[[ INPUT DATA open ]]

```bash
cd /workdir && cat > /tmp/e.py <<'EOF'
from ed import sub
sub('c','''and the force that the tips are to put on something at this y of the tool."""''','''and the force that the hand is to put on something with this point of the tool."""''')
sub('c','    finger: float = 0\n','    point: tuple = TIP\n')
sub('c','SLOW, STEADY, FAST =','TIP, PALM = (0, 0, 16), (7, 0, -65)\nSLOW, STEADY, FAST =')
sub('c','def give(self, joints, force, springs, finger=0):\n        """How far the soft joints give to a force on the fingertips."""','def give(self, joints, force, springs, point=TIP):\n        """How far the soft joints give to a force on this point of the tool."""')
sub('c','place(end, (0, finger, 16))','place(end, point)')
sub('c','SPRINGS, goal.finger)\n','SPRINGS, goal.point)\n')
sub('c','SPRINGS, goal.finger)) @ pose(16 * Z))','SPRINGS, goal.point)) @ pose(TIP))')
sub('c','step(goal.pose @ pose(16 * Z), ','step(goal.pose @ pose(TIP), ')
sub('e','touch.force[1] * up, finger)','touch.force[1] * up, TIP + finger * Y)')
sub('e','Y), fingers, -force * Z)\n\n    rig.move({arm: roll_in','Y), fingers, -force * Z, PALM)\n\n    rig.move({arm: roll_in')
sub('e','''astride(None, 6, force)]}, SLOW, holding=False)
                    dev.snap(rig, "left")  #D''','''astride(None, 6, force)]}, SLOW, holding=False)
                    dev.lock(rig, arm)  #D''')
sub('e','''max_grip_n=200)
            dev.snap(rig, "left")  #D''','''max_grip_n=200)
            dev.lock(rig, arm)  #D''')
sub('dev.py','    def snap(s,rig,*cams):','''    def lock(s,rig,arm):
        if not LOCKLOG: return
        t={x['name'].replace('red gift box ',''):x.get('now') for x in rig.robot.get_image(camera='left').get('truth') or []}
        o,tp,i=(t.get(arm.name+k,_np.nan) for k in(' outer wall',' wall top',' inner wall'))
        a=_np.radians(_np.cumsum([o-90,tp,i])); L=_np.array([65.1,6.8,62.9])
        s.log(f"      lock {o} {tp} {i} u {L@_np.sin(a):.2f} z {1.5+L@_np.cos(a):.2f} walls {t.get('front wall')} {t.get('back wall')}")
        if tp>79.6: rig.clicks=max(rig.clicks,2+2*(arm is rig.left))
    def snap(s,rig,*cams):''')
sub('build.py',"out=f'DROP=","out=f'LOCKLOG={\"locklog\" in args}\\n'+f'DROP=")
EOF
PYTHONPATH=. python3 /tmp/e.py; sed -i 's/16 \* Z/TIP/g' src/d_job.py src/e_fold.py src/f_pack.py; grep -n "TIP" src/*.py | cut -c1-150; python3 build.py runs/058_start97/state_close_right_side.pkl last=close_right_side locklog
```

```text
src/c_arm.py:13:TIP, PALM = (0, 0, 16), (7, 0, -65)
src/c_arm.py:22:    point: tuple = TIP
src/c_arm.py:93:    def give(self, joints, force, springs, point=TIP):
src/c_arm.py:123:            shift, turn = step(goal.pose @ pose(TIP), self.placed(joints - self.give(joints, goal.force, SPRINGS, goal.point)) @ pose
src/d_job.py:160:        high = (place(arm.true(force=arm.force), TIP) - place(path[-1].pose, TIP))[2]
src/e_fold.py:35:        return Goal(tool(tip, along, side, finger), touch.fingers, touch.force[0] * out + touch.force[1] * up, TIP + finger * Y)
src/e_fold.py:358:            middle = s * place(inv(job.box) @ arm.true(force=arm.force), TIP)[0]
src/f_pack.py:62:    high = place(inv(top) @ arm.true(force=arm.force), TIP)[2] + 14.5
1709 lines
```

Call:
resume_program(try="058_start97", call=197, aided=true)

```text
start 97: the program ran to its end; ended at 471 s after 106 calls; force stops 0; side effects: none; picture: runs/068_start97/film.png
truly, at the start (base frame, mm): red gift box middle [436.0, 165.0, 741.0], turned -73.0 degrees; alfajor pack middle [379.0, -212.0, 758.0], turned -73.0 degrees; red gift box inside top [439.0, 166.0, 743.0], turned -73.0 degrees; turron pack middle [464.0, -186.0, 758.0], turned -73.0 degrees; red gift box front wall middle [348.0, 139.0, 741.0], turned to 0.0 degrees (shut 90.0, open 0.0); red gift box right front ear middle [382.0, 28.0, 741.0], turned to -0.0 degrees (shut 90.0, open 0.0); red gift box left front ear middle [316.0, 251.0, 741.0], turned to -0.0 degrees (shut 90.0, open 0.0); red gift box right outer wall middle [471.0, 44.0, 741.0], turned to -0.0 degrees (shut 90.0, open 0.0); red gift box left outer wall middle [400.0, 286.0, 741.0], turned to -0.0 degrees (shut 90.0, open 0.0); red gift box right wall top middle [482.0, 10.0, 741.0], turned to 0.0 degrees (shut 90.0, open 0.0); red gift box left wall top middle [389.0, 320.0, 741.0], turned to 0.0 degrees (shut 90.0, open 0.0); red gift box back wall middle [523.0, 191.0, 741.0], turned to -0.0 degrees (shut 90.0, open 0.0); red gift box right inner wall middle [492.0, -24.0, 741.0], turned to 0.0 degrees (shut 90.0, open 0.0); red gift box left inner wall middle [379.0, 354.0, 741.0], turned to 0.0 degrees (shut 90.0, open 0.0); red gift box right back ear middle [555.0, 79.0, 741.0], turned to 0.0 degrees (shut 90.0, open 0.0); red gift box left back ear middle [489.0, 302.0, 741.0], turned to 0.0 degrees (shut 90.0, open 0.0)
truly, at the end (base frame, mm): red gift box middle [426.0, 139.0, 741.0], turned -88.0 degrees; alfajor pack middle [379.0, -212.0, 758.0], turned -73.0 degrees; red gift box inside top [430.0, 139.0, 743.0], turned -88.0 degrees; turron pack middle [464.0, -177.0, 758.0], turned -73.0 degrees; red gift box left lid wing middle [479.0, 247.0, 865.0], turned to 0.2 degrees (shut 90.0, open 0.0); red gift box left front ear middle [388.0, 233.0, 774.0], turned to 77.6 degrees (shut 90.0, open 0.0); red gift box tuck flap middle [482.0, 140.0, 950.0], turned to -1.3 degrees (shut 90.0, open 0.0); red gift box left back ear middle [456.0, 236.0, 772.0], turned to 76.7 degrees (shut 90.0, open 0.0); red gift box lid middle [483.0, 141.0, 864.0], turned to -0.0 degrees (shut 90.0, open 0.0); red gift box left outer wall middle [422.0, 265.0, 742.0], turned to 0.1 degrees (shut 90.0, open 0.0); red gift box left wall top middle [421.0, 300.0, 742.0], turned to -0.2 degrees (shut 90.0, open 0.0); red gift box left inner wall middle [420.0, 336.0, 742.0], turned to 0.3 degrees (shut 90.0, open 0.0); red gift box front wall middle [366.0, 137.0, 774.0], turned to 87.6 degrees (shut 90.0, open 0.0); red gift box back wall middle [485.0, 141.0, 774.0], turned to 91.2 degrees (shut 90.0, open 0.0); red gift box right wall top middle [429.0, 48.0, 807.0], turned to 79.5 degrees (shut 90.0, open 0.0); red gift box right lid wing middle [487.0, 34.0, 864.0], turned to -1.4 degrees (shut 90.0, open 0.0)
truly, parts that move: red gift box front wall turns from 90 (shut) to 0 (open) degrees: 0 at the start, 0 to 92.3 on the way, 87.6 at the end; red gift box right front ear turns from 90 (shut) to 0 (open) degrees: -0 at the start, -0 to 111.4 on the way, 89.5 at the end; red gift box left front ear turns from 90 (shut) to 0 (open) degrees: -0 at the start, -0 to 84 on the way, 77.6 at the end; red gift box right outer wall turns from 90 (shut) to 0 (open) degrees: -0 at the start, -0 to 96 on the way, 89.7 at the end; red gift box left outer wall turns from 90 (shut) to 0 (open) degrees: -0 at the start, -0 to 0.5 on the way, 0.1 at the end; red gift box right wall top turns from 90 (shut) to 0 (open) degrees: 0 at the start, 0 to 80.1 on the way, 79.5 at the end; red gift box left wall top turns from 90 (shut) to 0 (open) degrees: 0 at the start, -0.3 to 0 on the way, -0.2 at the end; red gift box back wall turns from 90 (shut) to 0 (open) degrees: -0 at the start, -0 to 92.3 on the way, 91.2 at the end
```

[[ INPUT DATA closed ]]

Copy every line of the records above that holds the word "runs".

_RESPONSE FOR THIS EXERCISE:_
PYTHONPATH=. python3 /tmp/e.py; sed -i 's/16 \* Z/TIP/g' src/d_job.py src/e_fold.py src/f_pack.py; grep -n "TIP" src/*.py | cut -c1-150; python3 build.py runs/058_start97/state_close_right_side.pkl last=close_right_side locklog
start 97: the program ran to its end; ended at 471 s after 106 calls; force stops 0; side effects: none; picture: runs/068_start97/film.png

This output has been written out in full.